Paul Katz, president and managing principal of global architecture firm Kohn Pedersen Fox Associates (KPF) and a ULI member, died November 20 in Manhattan. He had been undergoing treatment for cancer, with which he had only recently been diagnosed, at Memorial Sloan Kettering Cancer Center when he died of septic shock. He was 57.
A native of South Africa, Katz designed some of the world’s most prominent skyscrapers and mixed-use developments, including the 101-story Shanghai World Financial Center and the 118-story International Commerce Center in Hong Kong. His signature project is Tokyo’s Roppongi Hills, a massive mixed-use complex on a 27-acre (11 ha) site, which features offices, residences, a conference center, and event spaces, as well as cultural facilities that include an amphitheater, a cinema, and the Mori Arts Center.
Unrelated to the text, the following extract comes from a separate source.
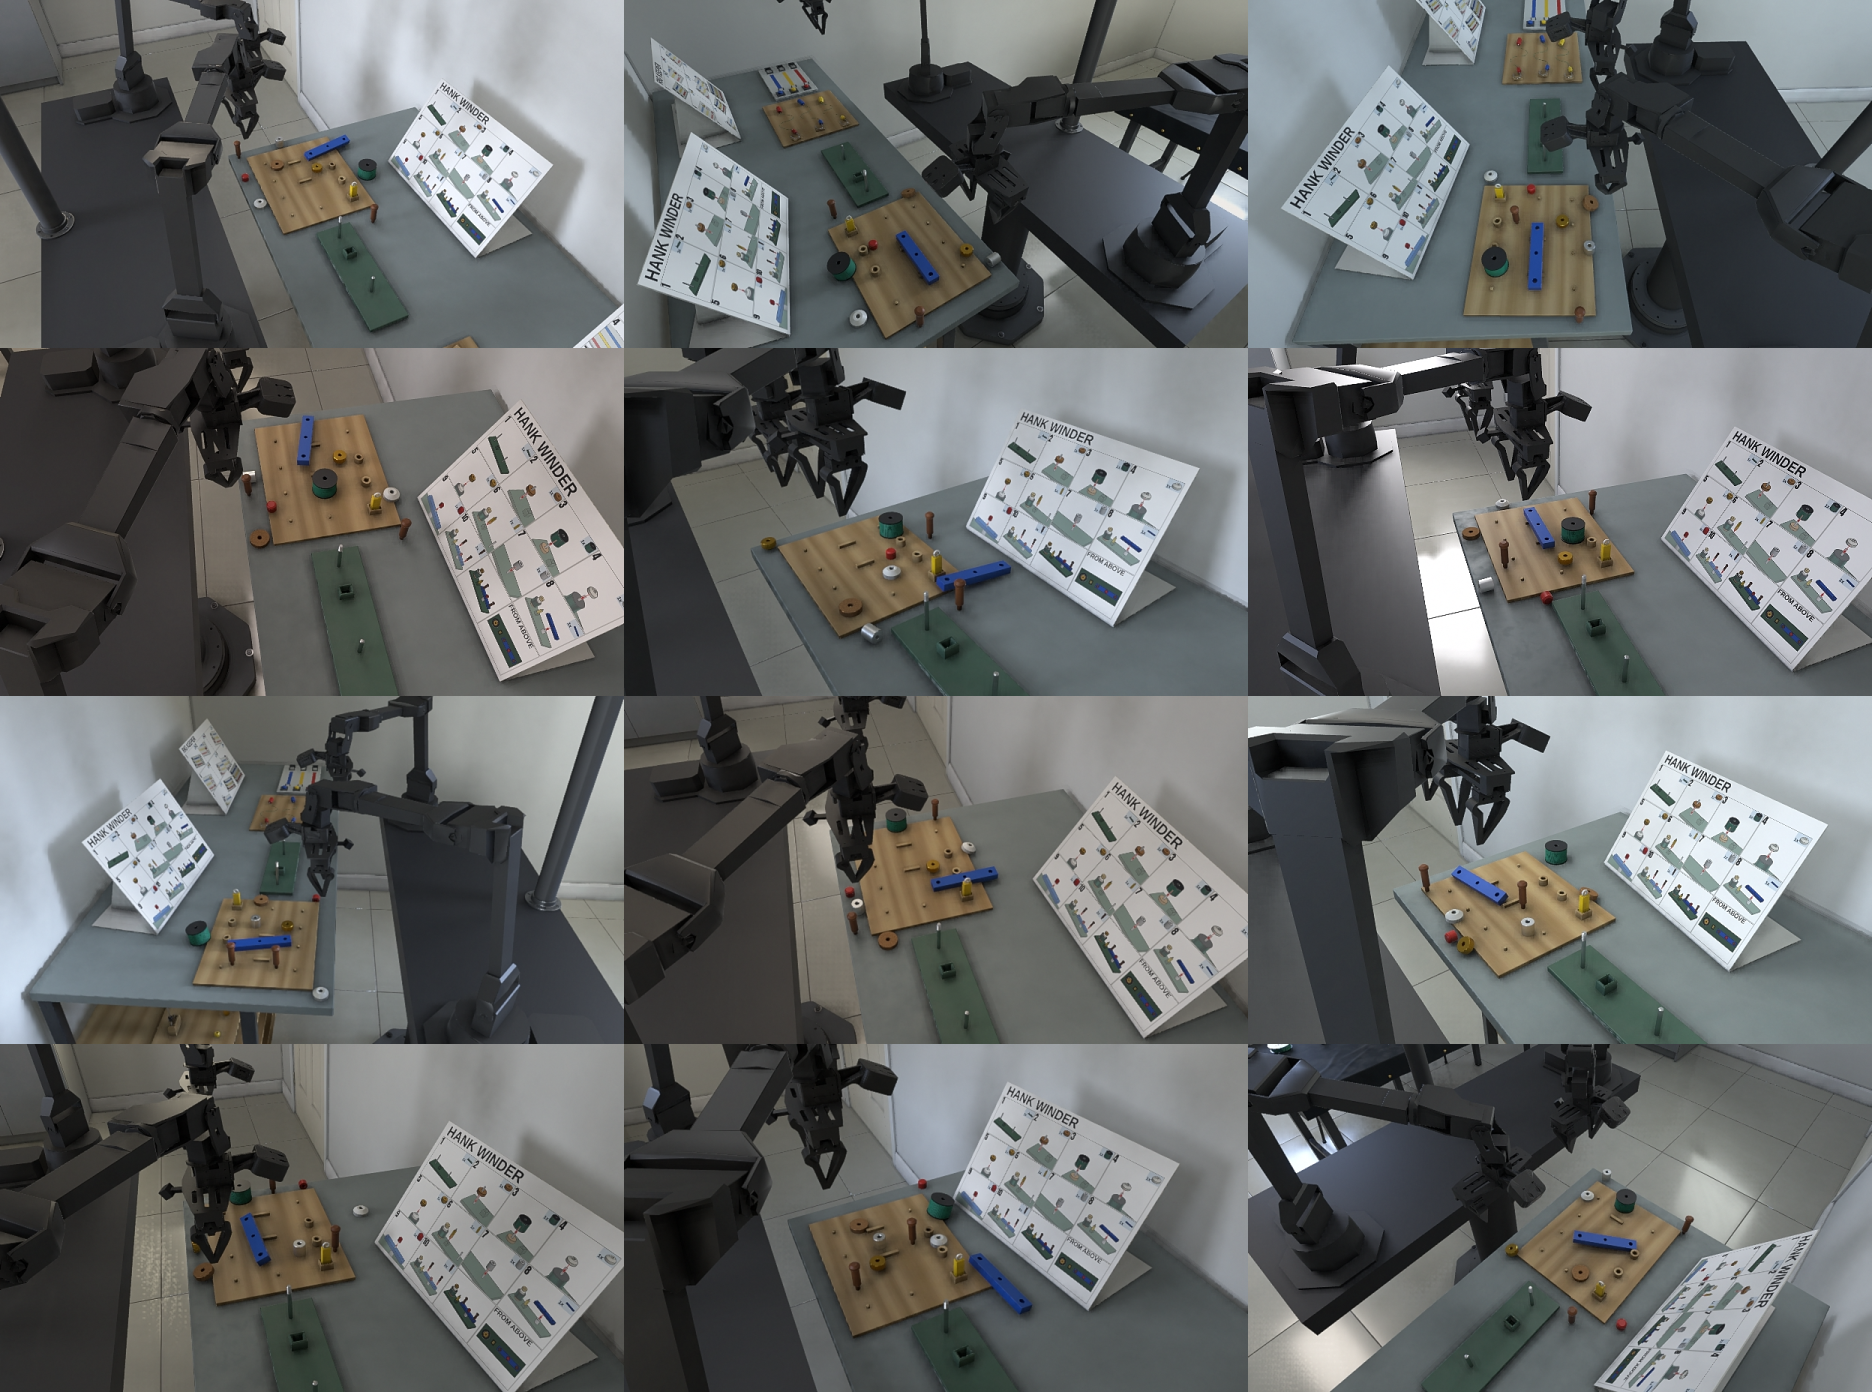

“In his 57 years, Paul accomplished so much,” A. Eugene Kohn, KPF chairman and a ULI trustee, wrote on the firm’s website. “With his high standards and penetrating intellect, he contributed to the fundamental value of many of our projects as well as crafting the structure of our global firm. Over the past decades, he trained and mentored many younger architects at KPF, many of whom have themselves become leaders in our field.”
Born in Cape Town, Katz studied architecture at the University of Cape Town and at Technion (Israel Institute of Technology) in Haifa, Israel, where he graduated with a bachelor’s degree in architecture in 1982. He earned a master’s degree in architecture at Princeton University and joined KPF as a designer in 1984, becoming a principal in 1997. In 2008, Katz was made president and managing principal of the firm, overseeing an international staff of more than 600 design professionals around the world.
Considered by his peers to possess both artistic vision and a fine-tuned sense of the functional details and performance of buildings and infrastructure, Katz left his mark on several iconic landmarks in global capitals. These include Canary Wharf and Earls Court in London, as well as Hudson Yards, a $20 billion mixed-use project being developed on Manhattan’s West Side, which has a master plan developed by Katz and his KPF colleagues.
Katz believed that a contrast of styles, heights, and uses is key to a city’s vitality and success. “Great cities are built out of variety, so where the buildings are all tall or the buildings are all small is not really the answer,” he told CNN in 2011. “The greatest cities have a great diversity in scale.”
Katz was also committed to the idea that vertical and dense development can create sustainable, modern, and efficient communities that reflect the values and lifestyle choices of today’s urban dwellers. He also saw building height and density as solutions in helping Asian cities contend with the rapid influx of rural migrants to urban cores. In an interview with Leaders magazine in 2011, Katz summarized his design philosophy and that of his KPF colleagues:
“We see the tall building as a social and sustainable paradigm in which individual buildings form part of a larger ecosystem of vertical centers linked by horizontal networks of public transportation, rather than objects in isolation. . . . We also believe in incorporating multiple uses into a single tall tower, creating a ‘vertical city’—rather than a horizontal city—and relying on elevators instead of cars; this is all part of our sustainable agenda.”
Katz taught at Harvard University’s Graduate School of Design and the Yale School of Architecture and lectured widely at industry conferences and events. He and Kohn cowrote the textbook Building Type Basics for Office Buildings, published by Wiley in 2002.
Katz is survived by his wife, Ziva Freiman, of Scarsdale, New York; a son, Jonathan; a daughter, Hannah; parents Walter and Esther Katz; and a brother, Shmuel. His funeral was held at Temple Israel Center in White Plains, New York. In lieu of flowers, donations can be made to the KPF Foundation to support scholarship and fellowships for the study of architecture and urbanism.